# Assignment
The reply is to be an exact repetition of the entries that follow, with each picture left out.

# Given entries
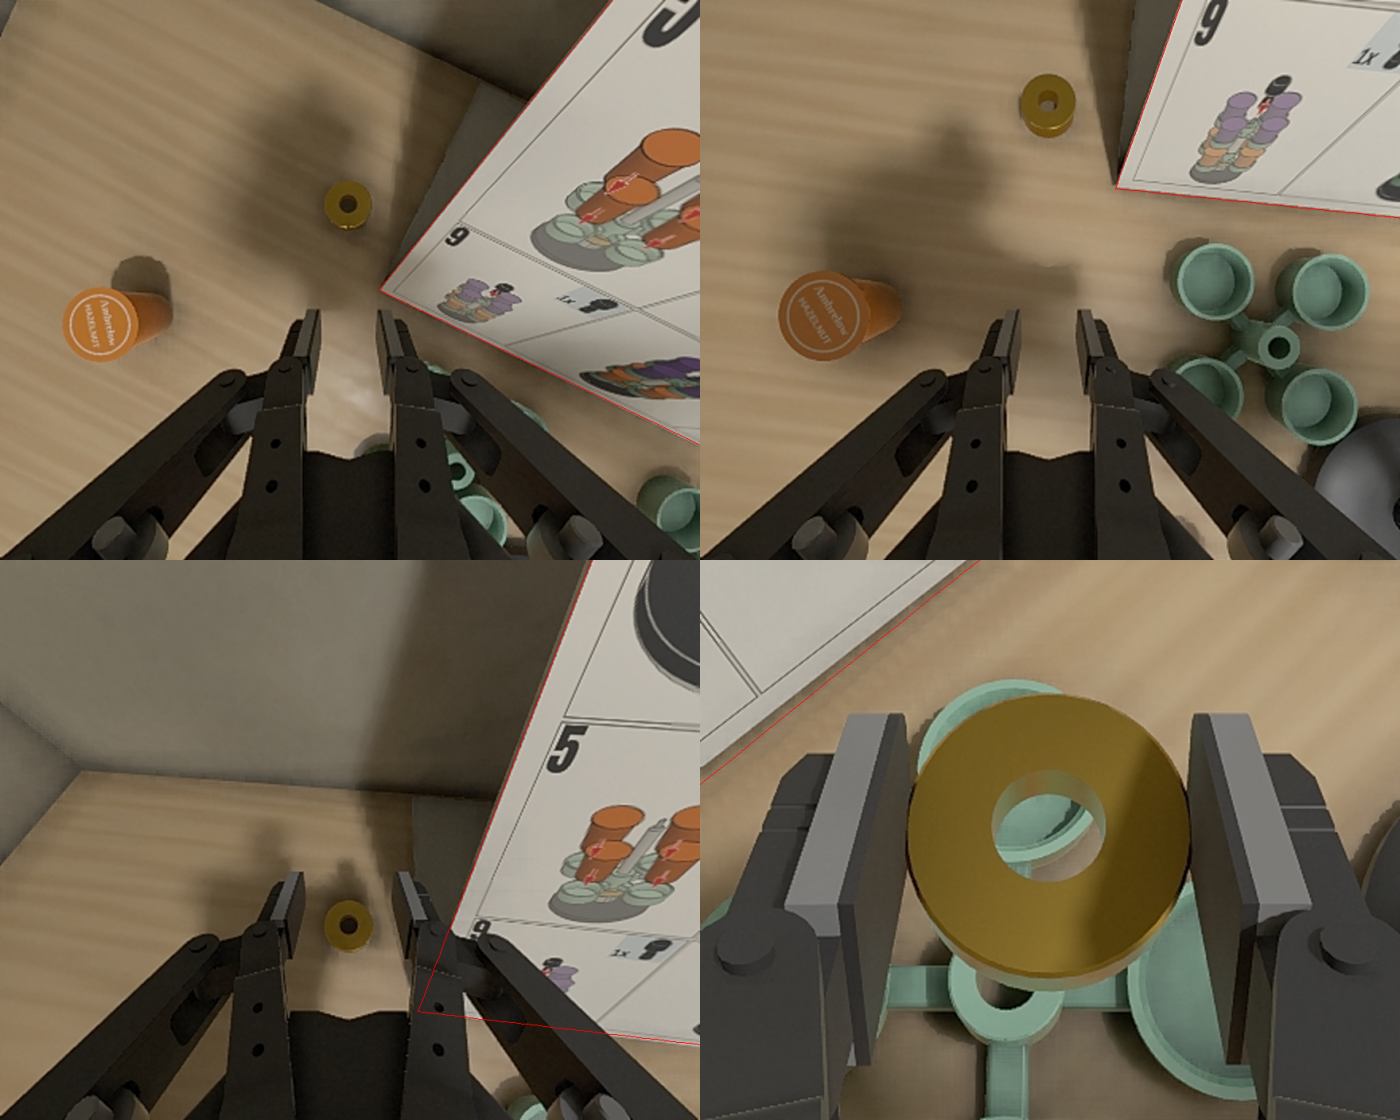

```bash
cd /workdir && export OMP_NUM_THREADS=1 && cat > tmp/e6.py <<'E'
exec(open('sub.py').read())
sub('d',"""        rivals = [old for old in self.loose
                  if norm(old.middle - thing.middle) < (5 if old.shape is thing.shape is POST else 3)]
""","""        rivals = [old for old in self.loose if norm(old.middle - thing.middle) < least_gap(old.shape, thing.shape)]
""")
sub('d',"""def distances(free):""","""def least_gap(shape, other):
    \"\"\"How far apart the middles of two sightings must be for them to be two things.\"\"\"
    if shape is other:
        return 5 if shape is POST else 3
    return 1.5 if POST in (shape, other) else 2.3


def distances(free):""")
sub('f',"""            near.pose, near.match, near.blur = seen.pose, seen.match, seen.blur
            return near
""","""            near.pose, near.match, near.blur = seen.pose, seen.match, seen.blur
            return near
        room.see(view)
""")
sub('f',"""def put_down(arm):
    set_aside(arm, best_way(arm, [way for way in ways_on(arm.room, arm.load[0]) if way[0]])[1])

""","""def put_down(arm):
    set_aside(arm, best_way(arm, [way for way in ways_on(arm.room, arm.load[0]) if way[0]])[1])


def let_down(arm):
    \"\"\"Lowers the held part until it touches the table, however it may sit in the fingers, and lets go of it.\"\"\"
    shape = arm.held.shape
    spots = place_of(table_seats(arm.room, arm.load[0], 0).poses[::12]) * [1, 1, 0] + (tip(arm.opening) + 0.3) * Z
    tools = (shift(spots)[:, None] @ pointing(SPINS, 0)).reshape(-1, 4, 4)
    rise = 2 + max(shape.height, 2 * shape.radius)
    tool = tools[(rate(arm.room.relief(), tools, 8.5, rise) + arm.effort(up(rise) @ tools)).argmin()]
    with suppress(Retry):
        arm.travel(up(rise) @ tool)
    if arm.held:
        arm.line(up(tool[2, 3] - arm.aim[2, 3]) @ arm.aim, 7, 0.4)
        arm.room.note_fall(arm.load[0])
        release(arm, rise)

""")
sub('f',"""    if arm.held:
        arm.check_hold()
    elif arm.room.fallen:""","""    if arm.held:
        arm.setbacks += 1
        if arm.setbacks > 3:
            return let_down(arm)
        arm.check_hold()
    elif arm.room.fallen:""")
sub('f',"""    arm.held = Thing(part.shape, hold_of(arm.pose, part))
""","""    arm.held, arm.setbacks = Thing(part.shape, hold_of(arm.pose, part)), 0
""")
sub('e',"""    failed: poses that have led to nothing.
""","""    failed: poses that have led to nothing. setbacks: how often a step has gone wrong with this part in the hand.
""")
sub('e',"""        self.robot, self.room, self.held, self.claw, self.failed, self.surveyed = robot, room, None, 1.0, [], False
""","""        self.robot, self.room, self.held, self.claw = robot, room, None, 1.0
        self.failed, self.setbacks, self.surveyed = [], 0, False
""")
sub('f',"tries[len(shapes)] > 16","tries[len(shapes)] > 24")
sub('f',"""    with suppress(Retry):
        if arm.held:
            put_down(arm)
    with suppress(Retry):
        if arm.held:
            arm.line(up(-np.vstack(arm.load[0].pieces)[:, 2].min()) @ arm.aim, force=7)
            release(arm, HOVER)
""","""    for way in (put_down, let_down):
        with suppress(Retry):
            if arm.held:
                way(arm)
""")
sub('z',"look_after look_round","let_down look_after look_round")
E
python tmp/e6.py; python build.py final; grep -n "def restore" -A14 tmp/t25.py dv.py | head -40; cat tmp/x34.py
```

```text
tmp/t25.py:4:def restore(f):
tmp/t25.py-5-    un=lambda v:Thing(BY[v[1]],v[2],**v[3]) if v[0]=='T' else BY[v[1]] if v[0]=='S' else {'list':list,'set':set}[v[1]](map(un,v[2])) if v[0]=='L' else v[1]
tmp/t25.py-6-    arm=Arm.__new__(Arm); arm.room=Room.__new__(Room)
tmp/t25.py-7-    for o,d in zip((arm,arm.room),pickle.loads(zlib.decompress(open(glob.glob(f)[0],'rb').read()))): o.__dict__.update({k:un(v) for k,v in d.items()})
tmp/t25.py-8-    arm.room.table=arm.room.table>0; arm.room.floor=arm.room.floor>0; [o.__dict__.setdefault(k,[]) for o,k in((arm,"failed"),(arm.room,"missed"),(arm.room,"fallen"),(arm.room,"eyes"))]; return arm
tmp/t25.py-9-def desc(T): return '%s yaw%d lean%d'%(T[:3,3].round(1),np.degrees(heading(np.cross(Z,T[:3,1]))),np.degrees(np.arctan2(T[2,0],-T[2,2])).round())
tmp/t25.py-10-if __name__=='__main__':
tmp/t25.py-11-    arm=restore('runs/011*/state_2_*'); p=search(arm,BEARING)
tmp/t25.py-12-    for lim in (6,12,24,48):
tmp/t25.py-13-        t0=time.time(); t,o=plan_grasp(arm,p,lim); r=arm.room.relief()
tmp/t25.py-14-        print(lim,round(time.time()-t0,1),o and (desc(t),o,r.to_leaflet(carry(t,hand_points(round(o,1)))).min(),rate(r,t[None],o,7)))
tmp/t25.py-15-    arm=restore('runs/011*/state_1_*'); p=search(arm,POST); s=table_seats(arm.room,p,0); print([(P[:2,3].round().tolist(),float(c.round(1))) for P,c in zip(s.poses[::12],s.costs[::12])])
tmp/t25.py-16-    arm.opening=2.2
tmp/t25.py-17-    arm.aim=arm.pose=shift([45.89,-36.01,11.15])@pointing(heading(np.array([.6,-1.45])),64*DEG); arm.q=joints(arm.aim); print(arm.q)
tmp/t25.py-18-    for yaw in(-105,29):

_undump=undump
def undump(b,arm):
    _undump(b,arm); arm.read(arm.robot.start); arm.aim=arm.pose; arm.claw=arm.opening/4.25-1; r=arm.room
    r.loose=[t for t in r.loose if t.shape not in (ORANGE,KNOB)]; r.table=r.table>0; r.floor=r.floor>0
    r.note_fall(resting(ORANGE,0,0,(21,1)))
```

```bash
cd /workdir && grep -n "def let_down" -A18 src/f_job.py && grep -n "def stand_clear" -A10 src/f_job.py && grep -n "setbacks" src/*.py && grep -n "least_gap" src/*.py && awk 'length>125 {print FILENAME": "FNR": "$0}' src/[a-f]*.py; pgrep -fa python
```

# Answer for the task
```bash
cd /workdir && export OMP_NUM_THREADS=1 && cat > tmp/e6.py <<'E'
exec(open('sub.py').read())
sub('d',"""        rivals = [old for old in self.loose
                  if norm(old.middle - thing.middle) < (5 if old.shape is thing.shape is POST else 3)]
""","""        rivals = [old for old in self.loose if norm(old.middle - thing.middle) < least_gap(old.shape, thing.shape)]
""")
sub('d',"""def distances(free):""","""def least_gap(shape, other):
    \"\"\"How far apart the middles of two sightings must be for them to be two things.\"\"\"
    if shape is other:
        return 5 if shape is POST else 3
    return 1.5 if POST in (shape, other) else 2.3


def distances(free):""")
sub('f',"""            near.pose, near.match, near.blur = seen.pose, seen.match, seen.blur
            return near
""","""            near.pose, near.match, near.blur = seen.pose, seen.match, seen.blur
            return near
        room.see(view)
""")
sub('f',"""def put_down(arm):
    set_aside(arm, best_way(arm, [way for way in ways_on(arm.room, arm.load[0]) if way[0]])[1])

""","""def put_down(arm):
    set_aside(arm, best_way(arm, [way for way in ways_on(arm.room, arm.load[0]) if way[0]])[1])


def let_down(arm):
    \"\"\"Lowers the held part until it touches the table, however it may sit in the fingers, and lets go of it.\"\"\"
    shape = arm.held.shape
    spots = place_of(table_seats(arm.room, arm.load[0], 0).poses[::12]) * [1, 1, 0] + (tip(arm.opening) + 0.3) * Z
    tools = (shift(spots)[:, None] @ pointing(SPINS, 0)).reshape(-1, 4, 4)
    rise = 2 + max(shape.height, 2 * shape.radius)
    tool = tools[(rate(arm.room.relief(), tools, 8.5, rise) + arm.effort(up(rise) @ tools)).argmin()]
    with suppress(Retry):
        arm.travel(up(rise) @ tool)
    if arm.held:
        arm.line(up(tool[2, 3] - arm.aim[2, 3]) @ arm.aim, 7, 0.4)
        arm.room.note_fall(arm.load[0])
        release(arm, rise)

""")
sub('f',"""    if arm.held:
        arm.check_hold()
    elif arm.room.fallen:""","""    if arm.held:
        arm.setbacks += 1
        if arm.setbacks > 3:
            return let_down(arm)
        arm.check_hold()
    elif arm.room.fallen:""")
sub('f',"""    arm.held = Thing(part.shape, hold_of(arm.pose, part))
""","""    arm.held, arm.setbacks = Thing(part.shape, hold_of(arm.pose, part)), 0
""")
sub('e',"""    failed: poses that have led to nothing.
""","""    failed: poses that have led to nothing. setbacks: how often a step has gone wrong with this part in the hand.
""")
sub('e',"""        self.robot, self.room, self.held, self.claw, self.failed, self.surveyed = robot, room, None, 1.0, [], False
""","""        self.robot, self.room, self.held, self.claw = robot, room, None, 1.0
        self.failed, self.setbacks, self.surveyed = [], 0, False
""")
sub('f',"tries[len(shapes)] > 16","tries[len(shapes)] > 24")
sub('f',"""    with suppress(Retry):
        if arm.held:
            put_down(arm)
    with suppress(Retry):
        if arm.held:
            arm.line(up(-np.vstack(arm.load[0].pieces)[:, 2].min()) @ arm.aim, force=7)
            release(arm, HOVER)
""","""    for way in (put_down, let_down):
        with suppress(Retry):
            if arm.held:
                way(arm)
""")
sub('z',"look_after look_round","let_down look_after look_round")
E
python tmp/e6.py; python build.py final; grep -n "def restore" -A14 tmp/t25.py dv.py | head -40; cat tmp/x34.py
```

```text
tmp/t25.py:4:def restore(f):
tmp/t25.py-5-    un=lambda v:Thing(BY[v[1]],v[2],**v[3]) if v[0]=='T' else BY[v[1]] if v[0]=='S' else {'list':list,'set':set}[v[1]](map(un,v[2])) if v[0]=='L' else v[1]
tmp/t25.py-6-    arm=Arm.__new__(Arm); arm.room=Room.__new__(Room)
tmp/t25.py-7-    for o,d in zip((arm,arm.room),pickle.loads(zlib.decompress(open(glob.glob(f)[0],'rb').read()))): o.__dict__.update({k:un(v) for k,v in d.items()})
tmp/t25.py-8-    arm.room.table=arm.room.table>0; arm.room.floor=arm.room.floor>0; [o.__dict__.setdefault(k,[]) for o,k in((arm,"failed"),(arm.room,"missed"),(arm.room,"fallen"),(arm.room,"eyes"))]; return arm
tmp/t25.py-9-def desc(T): return '%s yaw%d lean%d'%(T[:3,3].round(1),np.degrees(heading(np.cross(Z,T[:3,1]))),np.degrees(np.arctan2(T[2,0],-T[2,2])).round())
tmp/t25.py-10-if __name__=='__main__':
tmp/t25.py-11-    arm=restore('runs/011*/state_2_*'); p=search(arm,BEARING)
tmp/t25.py-12-    for lim in (6,12,24,48):
tmp/t25.py-13-        t0=time.time(); t,o=plan_grasp(arm,p,lim); r=arm.room.relief()
tmp/t25.py-14-        print(lim,round(time.time()-t0,1),o and (desc(t),o,r.to_leaflet(carry(t,hand_points(round(o,1)))).min(),rate(r,t[None],o,7)))
tmp/t25.py-15-    arm=restore('runs/011*/state_1_*'); p=search(arm,POST); s=table_seats(arm.room,p,0); print([(P[:2,3].round().tolist(),float(c.round(1))) for P,c in zip(s.poses[::12],s.costs[::12])])
tmp/t25.py-16-    arm.opening=2.2
tmp/t25.py-17-    arm.aim=arm.pose=shift([45.89,-36.01,11.15])@pointing(heading(np.array([.6,-1.45])),64*DEG); arm.q=joints(arm.aim); print(arm.q)
tmp/t25.py-18-    for yaw in(-105,29):

_undump=undump
def undump(b,arm):
    _undump(b,arm); arm.read(arm.robot.start); arm.aim=arm.pose; arm.claw=arm.opening/4.25-1; r=arm.room
    r.loose=[t for t in r.loose if t.shape not in (ORANGE,KNOB)]; r.table=r.table>0; r.floor=r.floor>0
    r.note_fall(resting(ORANGE,0,0,(21,1)))
```

```bash
cd /workdir && grep -n "def let_down" -A18 src/f_job.py && grep -n "def stand_clear" -A10 src/f_job.py && grep -n "setbacks" src/*.py && grep -n "least_gap" src/*.py && awk 'length>125 {print FILENAME": "FNR": "$0}' src/[a-f]*.py; pgrep -fa python
```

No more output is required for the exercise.